Yara Suomi Oy
- Formerly: Kemira GrowHow Oyj
- Company type: Wholly owned subsidiary
- Industry: Agriculture, chemicals
- Founded: 1920; 106 years ago
- Headquarters: Espoo, Finland
- Key people: Heikki Sirviö, CEO
- Products: Fertilizers, chemicals
- Revenue: ▲1,166.2 million EUR (2006)
- Net income: ▼7.8 million EUR (2006)
- Owner: Yara International
- Number of employees: 2,500 (2006)
- Website: www.yara.fi

= Yara Suomi =

Finnish fertilizer company

Yara Suomi Oy (formerly Kemira GrowHow Oyj) is a fertilizer producer headquartered in Espoo, Finland. Its products are sold in over 100 countries but it has market stronghold in Northern Europe. Most of the revenue (55%) comes from Western Europe, particularly from the UK and Ireland (18%).
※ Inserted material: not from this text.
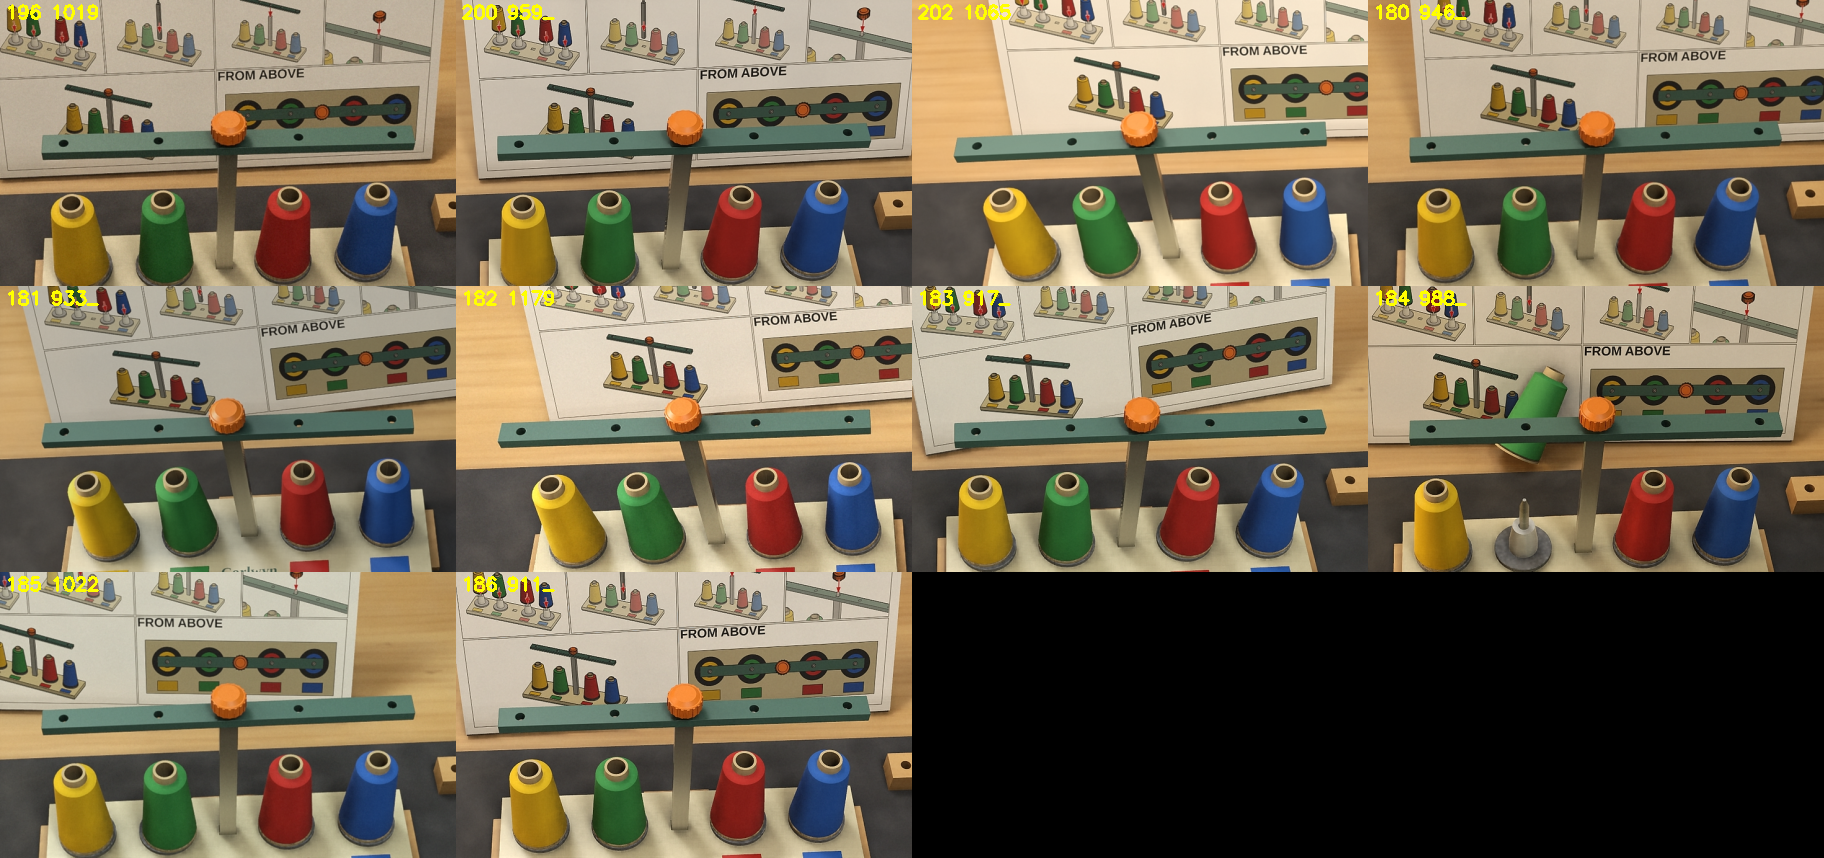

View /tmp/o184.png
Kemira Growhow was a division of Kemira, which was originally a fertilizer producer owned by state of Finland. Kemira's operations were started in 1920, and Kemira Growhow was separated from the rest of Kemira in 2004. In 2004, Kemira Growhow had 2,700 employees, a revenue of 1,220.9 million euros, with profit 47.8 million euros.

On 24 May 2007, Yara International, a Norwegian rival, bought 30.05% of the company from the Finnish State and offered to buy the rest, valuing the company at 671.8 million euros. After the EU approval, Yara completed the acquisition, and in March 2008, Kemira GrowHow became Yara's subsidiary Yara Suomi and started rebranding its products to Yara.